Question

Given the following amounts of gases, calculate the number of moles of each gas. Calculate the volume each amount of gas would occupy at STP. (a) \(5.8 \mathrm{~g} \mathrm{NH}_{3}\) (b) \(48 \mathrm{~g} \mathrm{O}_{2}\) (c) \(10.8 \mathrm{~g}\) He

Short answer

The number of moles of NH3, O2, and He are approximately 0.341 mol, 1.5 mol, and 2.7 mol respectively. The volumes these gases would occupy at STP are approximately 7.63 L, 33.6 L, and 60.48 L respectively.

Step-by-step solution

Calculate the number of moles

The number of moles (\(n\)) can be found by dividing the mass of the gas by its molar mass. For (a) NH3, (b) O2, and (c) He, their molar masses are approximately 17 g/mol, 32 g/mol, and 4 g/mol respectively. Therefore, \(n = \frac{Mass}{Molar~mass}\). For NH3: \(n = \frac{5.8~g}{17~g/mol} \approx 0.341~mol\), for O2: \(n = \frac{48~g}{32~g/mol} = 1.5~mol\), and for He: \(n = \frac{10.8~g}{4~g/mol} = 2.7~mol\).

Calculate the volume at STP

The volume that these gases occupy at STP can be found using Avogadro's principle, which states that equal volumes of gases at the same temperature and pressure contain the same number of molecules. Therefore, at STP, 1 mole of any gas occupies 22.4 L. So, the volume \(V\) of each gas can be found as \(V = n \times 22.4 L/mol\). For NH3: \(V = 0.341~mol \times 22.4 L/mol \approx 7.63 L\), for O2: \(V = 1.5~mol \times 22.4 L/mol = 33.6 L\), and for He: \(V = 2.7~mol \times 22.4 L/mol = 60.48 L\).

Key concepts

Molar Mass

Molar mass is a crucial concept in chemistry, as it helps us find out how heavy one mole of a substance is. This is particularly important when dealing with gases.
To calculate the molar mass, you need to know the atomic mass of each element in the compound.
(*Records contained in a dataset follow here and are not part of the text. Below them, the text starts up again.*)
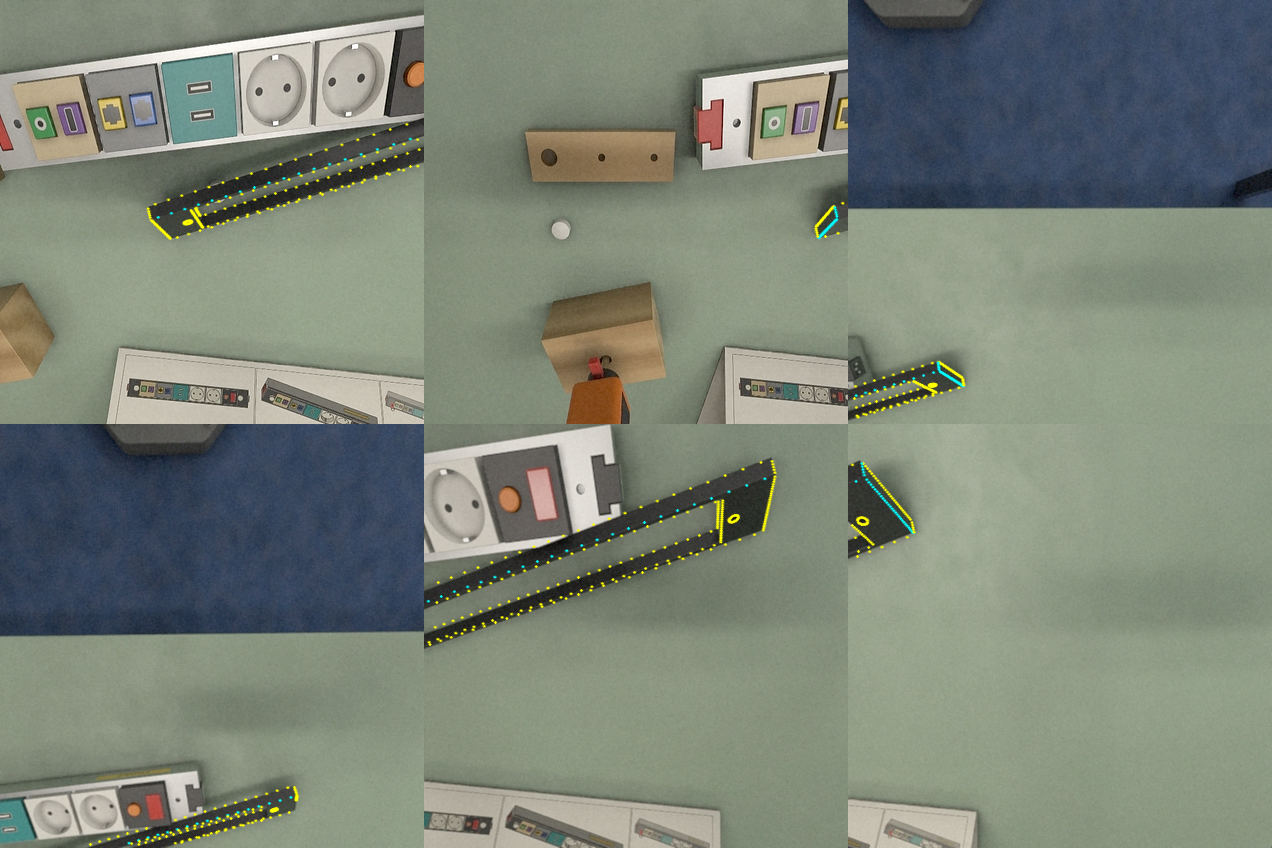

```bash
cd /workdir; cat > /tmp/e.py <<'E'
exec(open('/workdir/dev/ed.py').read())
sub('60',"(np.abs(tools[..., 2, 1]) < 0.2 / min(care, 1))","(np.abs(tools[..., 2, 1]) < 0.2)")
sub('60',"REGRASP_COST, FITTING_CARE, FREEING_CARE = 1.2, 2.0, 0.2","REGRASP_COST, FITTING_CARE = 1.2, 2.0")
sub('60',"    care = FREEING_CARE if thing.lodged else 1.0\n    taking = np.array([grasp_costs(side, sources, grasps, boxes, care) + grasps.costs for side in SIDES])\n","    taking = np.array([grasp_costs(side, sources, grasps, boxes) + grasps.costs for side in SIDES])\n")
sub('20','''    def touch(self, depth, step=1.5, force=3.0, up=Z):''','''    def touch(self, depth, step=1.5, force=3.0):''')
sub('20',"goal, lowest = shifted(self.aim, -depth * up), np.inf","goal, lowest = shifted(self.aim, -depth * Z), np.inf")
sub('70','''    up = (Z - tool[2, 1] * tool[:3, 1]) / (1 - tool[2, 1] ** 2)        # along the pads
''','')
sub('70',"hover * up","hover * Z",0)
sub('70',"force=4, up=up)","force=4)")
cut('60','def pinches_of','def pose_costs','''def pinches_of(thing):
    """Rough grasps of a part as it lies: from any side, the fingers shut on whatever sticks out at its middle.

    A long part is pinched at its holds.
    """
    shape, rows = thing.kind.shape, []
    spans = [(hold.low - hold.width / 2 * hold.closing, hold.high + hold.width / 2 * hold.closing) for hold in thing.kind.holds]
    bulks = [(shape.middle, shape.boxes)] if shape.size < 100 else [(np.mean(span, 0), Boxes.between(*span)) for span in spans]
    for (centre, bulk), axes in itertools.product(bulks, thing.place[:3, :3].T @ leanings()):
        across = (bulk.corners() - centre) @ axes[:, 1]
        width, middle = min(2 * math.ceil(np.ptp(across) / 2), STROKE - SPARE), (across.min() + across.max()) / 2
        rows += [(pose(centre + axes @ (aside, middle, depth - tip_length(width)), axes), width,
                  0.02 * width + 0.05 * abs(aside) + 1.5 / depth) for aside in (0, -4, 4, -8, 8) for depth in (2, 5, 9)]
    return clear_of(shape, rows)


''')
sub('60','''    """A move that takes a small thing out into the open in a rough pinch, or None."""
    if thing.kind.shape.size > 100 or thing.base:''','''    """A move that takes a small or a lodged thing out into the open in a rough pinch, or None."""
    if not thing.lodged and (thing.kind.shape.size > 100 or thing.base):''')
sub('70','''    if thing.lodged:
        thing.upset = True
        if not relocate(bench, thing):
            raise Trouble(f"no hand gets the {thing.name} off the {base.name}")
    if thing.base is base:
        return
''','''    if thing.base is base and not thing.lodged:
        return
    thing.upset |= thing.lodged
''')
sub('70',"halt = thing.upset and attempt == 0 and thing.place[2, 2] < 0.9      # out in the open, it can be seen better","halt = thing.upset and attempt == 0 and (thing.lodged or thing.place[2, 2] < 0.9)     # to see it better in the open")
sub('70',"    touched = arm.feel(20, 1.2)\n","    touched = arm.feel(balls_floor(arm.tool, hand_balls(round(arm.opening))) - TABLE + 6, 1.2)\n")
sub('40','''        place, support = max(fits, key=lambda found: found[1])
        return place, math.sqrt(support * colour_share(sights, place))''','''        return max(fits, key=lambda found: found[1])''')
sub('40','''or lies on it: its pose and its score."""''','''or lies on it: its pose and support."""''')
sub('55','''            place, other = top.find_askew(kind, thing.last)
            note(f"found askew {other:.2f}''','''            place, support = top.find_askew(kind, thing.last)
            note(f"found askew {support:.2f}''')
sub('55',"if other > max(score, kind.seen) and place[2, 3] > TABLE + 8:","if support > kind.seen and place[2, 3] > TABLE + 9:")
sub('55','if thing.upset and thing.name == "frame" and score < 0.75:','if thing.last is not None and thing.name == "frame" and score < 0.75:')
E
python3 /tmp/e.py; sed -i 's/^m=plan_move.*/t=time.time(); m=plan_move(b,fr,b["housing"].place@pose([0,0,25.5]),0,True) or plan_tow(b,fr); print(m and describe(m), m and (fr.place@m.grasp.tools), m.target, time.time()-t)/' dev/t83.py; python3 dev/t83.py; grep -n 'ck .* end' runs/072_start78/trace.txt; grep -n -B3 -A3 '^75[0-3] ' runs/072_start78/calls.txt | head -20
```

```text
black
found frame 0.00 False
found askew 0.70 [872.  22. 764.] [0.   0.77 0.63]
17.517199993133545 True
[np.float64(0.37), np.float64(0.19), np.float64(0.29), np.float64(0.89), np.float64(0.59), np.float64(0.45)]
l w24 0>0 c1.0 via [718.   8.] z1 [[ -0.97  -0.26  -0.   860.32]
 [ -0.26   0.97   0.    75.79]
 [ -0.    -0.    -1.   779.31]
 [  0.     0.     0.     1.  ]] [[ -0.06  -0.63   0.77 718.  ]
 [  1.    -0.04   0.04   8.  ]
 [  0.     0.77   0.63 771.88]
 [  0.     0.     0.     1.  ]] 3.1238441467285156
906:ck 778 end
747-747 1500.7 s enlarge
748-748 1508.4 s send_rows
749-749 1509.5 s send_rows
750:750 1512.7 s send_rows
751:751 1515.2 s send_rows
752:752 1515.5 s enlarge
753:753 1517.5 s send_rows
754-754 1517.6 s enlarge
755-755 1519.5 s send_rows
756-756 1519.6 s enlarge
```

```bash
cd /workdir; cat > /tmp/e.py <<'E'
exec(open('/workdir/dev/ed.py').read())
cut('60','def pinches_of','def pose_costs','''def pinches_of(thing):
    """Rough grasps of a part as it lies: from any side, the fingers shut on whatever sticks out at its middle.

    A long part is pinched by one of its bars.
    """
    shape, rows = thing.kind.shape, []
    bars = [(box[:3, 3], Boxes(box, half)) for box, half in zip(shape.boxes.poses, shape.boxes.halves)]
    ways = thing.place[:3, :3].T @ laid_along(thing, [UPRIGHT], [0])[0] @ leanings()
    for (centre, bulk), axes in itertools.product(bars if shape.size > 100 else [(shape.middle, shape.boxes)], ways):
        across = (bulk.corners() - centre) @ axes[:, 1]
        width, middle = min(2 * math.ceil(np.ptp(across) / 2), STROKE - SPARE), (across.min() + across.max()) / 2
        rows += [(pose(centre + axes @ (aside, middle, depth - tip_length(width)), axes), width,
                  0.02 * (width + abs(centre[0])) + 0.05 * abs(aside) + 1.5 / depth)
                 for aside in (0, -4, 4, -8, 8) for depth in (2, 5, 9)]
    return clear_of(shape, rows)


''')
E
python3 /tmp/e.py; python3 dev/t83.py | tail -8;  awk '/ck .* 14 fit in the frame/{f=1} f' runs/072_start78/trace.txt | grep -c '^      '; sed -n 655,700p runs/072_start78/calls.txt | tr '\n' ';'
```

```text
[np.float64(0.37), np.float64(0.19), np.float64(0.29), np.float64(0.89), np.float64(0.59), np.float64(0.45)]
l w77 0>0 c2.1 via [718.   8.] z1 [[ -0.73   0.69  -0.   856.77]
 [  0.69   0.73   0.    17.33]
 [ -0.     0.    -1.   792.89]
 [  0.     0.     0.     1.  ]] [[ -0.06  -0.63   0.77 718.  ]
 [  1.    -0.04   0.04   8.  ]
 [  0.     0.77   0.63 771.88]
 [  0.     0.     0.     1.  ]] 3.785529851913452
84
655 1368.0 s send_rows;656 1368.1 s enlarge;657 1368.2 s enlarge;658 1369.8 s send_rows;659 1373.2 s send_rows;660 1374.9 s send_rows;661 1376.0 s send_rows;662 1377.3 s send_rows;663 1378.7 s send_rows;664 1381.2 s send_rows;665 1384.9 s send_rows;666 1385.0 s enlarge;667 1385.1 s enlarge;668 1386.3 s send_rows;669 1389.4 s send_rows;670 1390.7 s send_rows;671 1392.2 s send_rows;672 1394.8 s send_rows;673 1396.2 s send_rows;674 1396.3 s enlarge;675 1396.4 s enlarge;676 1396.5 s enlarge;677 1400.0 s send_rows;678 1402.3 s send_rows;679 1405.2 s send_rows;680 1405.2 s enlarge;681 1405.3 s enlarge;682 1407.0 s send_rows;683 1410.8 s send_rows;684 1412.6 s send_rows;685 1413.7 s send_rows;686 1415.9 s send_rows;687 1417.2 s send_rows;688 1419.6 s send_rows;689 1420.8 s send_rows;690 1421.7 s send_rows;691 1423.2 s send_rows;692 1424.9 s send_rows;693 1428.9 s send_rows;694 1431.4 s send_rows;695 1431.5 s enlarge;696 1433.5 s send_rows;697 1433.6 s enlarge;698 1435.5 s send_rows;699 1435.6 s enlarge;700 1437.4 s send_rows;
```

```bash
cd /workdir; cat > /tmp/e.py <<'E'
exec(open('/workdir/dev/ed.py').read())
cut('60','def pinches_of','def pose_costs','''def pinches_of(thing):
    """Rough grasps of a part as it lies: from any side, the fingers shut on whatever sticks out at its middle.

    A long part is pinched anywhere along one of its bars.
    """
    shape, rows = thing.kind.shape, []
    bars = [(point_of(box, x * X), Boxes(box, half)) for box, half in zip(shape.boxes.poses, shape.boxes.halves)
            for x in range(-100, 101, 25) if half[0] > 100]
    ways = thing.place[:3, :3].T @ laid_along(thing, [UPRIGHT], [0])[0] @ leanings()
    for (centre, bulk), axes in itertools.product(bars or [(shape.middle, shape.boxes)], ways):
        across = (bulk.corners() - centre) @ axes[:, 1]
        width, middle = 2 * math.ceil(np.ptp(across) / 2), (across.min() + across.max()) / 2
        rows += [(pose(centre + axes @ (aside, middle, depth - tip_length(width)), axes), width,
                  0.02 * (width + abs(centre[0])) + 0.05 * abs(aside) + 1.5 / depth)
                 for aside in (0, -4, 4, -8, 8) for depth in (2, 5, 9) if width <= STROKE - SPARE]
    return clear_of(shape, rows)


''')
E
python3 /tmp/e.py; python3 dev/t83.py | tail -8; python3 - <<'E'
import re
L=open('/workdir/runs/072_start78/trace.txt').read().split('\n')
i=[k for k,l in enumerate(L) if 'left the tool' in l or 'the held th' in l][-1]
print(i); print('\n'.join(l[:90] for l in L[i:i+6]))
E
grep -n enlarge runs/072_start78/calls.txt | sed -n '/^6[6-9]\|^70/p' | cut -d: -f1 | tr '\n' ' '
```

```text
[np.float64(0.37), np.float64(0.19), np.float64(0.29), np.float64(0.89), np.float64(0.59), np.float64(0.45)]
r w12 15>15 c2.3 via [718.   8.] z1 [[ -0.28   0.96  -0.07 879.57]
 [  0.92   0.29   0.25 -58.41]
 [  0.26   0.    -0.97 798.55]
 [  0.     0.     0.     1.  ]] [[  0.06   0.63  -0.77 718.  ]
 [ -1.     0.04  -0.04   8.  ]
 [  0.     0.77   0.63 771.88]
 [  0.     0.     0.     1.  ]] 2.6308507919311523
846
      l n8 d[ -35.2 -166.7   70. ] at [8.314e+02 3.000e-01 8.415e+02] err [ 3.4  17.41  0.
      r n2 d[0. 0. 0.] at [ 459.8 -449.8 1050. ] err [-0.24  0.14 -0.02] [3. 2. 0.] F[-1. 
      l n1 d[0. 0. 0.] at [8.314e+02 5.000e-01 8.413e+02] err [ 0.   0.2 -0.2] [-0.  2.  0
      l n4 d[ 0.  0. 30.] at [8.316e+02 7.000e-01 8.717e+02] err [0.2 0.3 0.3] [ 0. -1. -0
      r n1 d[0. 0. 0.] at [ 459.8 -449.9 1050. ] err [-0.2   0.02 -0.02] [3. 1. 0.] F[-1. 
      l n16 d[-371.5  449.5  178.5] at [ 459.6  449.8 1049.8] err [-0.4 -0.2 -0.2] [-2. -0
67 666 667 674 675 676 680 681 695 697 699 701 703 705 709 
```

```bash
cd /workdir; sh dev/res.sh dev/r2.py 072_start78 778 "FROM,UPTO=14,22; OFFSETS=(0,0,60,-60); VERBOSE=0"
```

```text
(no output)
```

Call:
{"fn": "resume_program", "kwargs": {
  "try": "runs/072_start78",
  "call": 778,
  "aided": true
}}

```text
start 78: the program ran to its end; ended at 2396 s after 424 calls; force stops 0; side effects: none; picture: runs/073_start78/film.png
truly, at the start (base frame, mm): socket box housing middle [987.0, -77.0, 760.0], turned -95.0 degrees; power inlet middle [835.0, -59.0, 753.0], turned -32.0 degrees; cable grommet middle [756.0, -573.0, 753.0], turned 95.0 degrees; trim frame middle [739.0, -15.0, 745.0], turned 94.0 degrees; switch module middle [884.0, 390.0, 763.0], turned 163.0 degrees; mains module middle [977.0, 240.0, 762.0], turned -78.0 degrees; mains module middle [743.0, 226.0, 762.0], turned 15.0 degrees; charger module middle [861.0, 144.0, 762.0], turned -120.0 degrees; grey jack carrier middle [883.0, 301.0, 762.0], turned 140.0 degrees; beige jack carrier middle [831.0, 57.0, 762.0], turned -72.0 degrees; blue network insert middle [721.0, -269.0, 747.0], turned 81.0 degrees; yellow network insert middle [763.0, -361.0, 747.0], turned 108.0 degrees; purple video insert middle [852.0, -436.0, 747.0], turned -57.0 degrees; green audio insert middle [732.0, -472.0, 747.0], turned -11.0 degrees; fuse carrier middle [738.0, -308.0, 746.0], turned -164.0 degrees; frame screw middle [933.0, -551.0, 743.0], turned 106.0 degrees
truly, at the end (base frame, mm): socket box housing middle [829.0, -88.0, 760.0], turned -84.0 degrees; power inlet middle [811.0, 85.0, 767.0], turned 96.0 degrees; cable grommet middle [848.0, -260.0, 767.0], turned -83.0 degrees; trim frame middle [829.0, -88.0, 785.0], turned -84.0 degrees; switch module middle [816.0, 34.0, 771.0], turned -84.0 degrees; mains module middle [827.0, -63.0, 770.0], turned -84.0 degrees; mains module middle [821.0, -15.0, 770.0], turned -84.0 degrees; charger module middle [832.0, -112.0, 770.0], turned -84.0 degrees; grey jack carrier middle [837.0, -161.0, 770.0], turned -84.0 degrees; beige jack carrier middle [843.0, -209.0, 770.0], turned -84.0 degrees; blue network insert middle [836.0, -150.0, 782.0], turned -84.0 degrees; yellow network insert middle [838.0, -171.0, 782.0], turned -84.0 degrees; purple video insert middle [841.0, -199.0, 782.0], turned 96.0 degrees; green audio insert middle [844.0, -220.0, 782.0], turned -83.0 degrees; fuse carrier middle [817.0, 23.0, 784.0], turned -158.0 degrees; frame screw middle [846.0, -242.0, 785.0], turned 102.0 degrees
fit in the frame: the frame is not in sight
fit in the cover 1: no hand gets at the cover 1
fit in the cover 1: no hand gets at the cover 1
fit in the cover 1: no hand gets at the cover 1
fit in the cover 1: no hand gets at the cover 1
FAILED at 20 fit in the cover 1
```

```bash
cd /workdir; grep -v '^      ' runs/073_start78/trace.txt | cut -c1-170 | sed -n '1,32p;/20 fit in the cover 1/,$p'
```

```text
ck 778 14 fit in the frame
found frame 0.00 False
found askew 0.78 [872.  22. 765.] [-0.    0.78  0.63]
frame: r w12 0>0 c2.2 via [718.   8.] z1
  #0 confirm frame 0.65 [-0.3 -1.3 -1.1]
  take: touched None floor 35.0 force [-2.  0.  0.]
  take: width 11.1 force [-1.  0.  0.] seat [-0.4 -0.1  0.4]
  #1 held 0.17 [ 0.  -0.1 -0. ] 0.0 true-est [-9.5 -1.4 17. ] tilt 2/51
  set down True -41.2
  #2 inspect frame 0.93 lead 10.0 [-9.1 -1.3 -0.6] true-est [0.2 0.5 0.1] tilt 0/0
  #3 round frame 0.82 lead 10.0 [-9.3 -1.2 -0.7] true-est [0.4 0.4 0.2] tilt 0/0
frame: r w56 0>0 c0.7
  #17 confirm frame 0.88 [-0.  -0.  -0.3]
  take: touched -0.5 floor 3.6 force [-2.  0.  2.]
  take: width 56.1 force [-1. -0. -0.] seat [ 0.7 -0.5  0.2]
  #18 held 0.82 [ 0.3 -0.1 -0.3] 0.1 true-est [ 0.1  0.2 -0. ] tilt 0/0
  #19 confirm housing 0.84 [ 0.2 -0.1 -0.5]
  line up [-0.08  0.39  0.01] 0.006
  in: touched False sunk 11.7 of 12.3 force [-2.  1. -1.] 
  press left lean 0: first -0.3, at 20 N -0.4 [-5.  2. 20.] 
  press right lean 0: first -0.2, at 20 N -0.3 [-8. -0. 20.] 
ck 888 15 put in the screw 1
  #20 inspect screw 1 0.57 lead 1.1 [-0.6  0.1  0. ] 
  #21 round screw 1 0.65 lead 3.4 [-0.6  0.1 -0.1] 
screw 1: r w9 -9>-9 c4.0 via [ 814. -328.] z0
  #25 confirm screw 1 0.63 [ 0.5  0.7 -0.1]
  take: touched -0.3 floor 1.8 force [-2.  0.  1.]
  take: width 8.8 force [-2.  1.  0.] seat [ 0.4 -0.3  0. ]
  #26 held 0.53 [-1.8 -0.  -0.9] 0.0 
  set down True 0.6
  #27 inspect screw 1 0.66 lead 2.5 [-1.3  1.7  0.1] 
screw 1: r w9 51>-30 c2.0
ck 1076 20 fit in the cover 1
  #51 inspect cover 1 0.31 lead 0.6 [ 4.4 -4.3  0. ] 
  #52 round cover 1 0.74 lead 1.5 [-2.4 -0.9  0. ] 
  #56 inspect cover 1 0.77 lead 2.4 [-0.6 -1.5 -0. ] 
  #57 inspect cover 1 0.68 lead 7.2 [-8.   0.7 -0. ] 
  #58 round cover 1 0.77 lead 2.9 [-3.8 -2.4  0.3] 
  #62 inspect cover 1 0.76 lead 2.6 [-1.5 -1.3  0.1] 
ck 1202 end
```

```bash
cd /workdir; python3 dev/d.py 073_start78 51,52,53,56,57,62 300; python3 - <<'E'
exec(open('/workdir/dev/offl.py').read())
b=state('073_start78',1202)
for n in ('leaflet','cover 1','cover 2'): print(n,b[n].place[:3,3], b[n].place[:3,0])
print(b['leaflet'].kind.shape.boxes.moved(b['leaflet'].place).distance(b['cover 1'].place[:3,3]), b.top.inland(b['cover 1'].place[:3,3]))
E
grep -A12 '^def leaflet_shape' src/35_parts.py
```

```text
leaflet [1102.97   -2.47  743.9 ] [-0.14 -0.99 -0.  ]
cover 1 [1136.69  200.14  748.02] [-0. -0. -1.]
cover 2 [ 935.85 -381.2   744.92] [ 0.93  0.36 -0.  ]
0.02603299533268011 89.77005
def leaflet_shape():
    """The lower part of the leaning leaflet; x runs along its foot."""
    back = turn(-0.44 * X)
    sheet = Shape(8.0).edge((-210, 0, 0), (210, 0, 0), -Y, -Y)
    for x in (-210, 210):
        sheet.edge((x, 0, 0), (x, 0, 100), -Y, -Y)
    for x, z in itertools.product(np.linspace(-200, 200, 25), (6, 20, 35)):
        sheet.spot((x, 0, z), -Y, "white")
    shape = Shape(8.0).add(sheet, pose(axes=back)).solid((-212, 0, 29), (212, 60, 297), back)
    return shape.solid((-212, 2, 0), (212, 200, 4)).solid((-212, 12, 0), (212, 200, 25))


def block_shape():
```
The atomic masses are found on the periodic table. Then, you sum up these values based on the number of each type of atom in the molecule.

• Example: For ammonia (\(\mathrm{NH}_3\)), the molar mass is calculated as follows:
• Nitrogen (N) has an atomic mass of about 14 g/mol.
• Hydrogen (H) has an atomic mass of about 1 g/mol. Since ammonia has three hydrogen atoms, this sums up to 3 g/mol for H.
• Thus, the molar mass of NH3 is 14 + 3 = 17 g/mol.

Understanding molar mass helps when measuring the mass needed to achieve a certain number of moles, crucial for many chemical reactions and gas calculations.

Mole Calculation

Moles are essential in chemistry, as they provide a link between the mass of a substance and the number of atoms or molecules it contains. Calculating moles helps us understand and predict how substances will react.
The basic formula to calculate the number of moles is: \[ n = \frac{\text{Mass of the substance (g)}}{\text{Molar mass (g/mol)}} \] This equation allows you to convert grams into moles.

• For example: if you wish to find the moles of 5.8 g of NH3, use the following:\[ n = \frac{5.8\,g}{17\,g/mol} \approx 0.341\,mol \]
• This means there are about 0.341 moles of ammonia in 5.8 grams.

Similarly, detailed calculations can be performed for other substances once you know their molar mass.

Standard Temperature and Pressure (STP)

STP stands for Standard Temperature and Pressure, a set condition in chemistry used for easy comparison of gases. At STP, the conditions are defined as a temperature of 0°C (273.15 K) and a pressure of 1 atmosphere (atm). These specific conditions were chosen to standardize measurements when comparing different gases.
One important concept related to gases at STP is Avogadro's law. This law states that one mole of any gas occupies the same volume, 22.4 liters, at STP.

• Volume Calculation: To find the volume of a gas at STP, use the formula: \[ V = n \times 22.4\,L/mol \]where \(V\) is the volume and \(n\) is the number of moles of the gas.
• Example: For helium, with 2.7 moles: \[ V = 2.7\,mol \times 22.4\,L/mol = 60.48\,L \]

Using STP conditions simplifies calculations and helps to understand the behavior of gases under standard conditions.